Instead of the seven planets in standard geocentric astronomy the Copernican system had only six, the Moon having become a body of kind previously unknown to astronomy, which Kepler was later to call a 'satellite' (a name he coined in 1610 to describe the moons that Galileo had discovered were orbiting Jupiter, literally meaning 'attendant'). Why six planets?
Moreover, in geocentric astronomy there was no way of using observations to find the relative sizes of the planetary orbs; they were simply assumed to be in contact. This seemed to require no explanation, since it fitted nicely with natural philosophers' belief that the whole system was turned from the movement of the outermost sphere, one (or maybe two) beyond the sphere of the 'fixed' stars (the ones whose pattern made the constellations), beyond the sphere of Saturn. In the Copernican system, the fact that the annual component of each planetary motion was a reflection of the annual motion of the Earth allowed one to use observations to calculate the size of each planet's path, and it turned out that there were huge spaces between the planets. Why these particular spaces?
Kepler's answer to these questions, described in his Mysterium cosmographicumⓉ, Tübingen, 1596, looks bizarre to twentieth-century readers (see the figure on the right). He suggested that if a sphere were drawn to touch the inside of the path of Saturn, and a cube were inscribed in the sphere, then the sphere inscribed in that cube would be the sphere circumscribing the path of Jupiter. Then if a regular tetrahedron were drawn in the sphere inscribing the path of Jupiter, the insphere of the tetrahedron would be the sphere circumscribing the path of Mars, and so inwards, putting the regular dodecahedron between Mars and Earth, the regular icosahedron between Earth and Venus, and the regular octahedron between Venus and Mercury. This explains the number of planets perfectly: there are only five convex regular solids (as is proved in Euclid's Elements , Book 13). It also gives a convincing fit with the sizes of the paths as deduced by Copernicus, the greatest error being less than 10% (which is spectacularly good for a cosmological model even now). Kepler did not express himself in terms of percentage errors, and his is in fact the first mathematical cosmological model, but it is easy to see why he believed that the observational evidence supported his theory.
Kepler saw his cosmological theory as providing evidence for the Copernican theory. Before presenting his own theory he gave arguments to establish the plausibility of the Copernican theory itself. Kepler asserts that its advantages over the geocentric theory are in its greater explanatory power. For instance, the Copernican theory can explain why Venus and Mercury are never seen very far from the Sun (they lie between Earth and the Sun) whereas in the geocentric theory there is no explanation of this fact. Kepler lists nine such questions in the first chapter of the Mysterium cosmographicumⓉ.

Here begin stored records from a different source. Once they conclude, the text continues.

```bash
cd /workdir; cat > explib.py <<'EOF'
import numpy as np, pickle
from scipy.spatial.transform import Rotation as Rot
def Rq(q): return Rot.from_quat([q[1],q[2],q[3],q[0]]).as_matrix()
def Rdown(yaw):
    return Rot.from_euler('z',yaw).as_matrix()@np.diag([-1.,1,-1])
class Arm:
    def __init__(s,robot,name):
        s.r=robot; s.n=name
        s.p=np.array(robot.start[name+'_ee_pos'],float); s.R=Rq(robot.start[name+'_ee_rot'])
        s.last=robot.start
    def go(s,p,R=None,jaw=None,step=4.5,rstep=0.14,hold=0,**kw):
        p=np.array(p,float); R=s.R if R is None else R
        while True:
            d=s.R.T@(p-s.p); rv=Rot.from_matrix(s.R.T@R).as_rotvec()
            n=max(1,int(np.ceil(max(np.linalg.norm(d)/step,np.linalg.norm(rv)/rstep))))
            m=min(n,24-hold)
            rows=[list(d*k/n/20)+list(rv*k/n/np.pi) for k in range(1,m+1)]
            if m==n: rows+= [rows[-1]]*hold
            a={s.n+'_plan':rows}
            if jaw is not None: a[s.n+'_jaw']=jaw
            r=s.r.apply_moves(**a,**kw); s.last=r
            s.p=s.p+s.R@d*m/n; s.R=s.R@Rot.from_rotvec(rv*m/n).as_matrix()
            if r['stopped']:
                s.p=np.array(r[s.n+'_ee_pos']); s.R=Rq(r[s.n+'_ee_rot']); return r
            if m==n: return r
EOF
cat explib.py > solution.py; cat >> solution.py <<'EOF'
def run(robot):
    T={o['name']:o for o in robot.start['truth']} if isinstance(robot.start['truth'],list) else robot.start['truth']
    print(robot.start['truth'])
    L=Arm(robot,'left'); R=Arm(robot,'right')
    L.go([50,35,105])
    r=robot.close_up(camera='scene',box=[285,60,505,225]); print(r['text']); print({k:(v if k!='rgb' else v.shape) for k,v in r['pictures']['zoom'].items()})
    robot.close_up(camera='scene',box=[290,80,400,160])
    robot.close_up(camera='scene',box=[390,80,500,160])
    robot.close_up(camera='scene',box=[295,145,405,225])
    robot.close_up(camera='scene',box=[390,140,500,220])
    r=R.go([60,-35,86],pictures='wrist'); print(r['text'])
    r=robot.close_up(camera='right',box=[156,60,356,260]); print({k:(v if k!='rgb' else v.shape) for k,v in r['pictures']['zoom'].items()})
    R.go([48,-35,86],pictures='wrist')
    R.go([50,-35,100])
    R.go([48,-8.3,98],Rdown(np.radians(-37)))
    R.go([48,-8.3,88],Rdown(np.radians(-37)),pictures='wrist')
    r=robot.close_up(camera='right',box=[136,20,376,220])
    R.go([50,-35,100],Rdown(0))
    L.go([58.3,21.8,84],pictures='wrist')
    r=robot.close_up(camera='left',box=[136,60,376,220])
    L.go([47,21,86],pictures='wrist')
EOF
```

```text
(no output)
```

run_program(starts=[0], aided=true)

Kepler carried out this work while he was teaching in Graz, but the book was seen through the press in Tübingen by Mästlin. The agreement with values deduced from observation was not exact, and Kepler hoped that better observations would improve the agreement, so he sent a copy of the Mysterium cosmographicum to one of the foremost observational astronomers of the time, Tycho Brahe (1546 - 1601). Tycho, then working in Prague (at that time the capital of the Holy Roman Empire), had in fact already written to Mästlin in search of a mathematical assistant. Kepler got the job.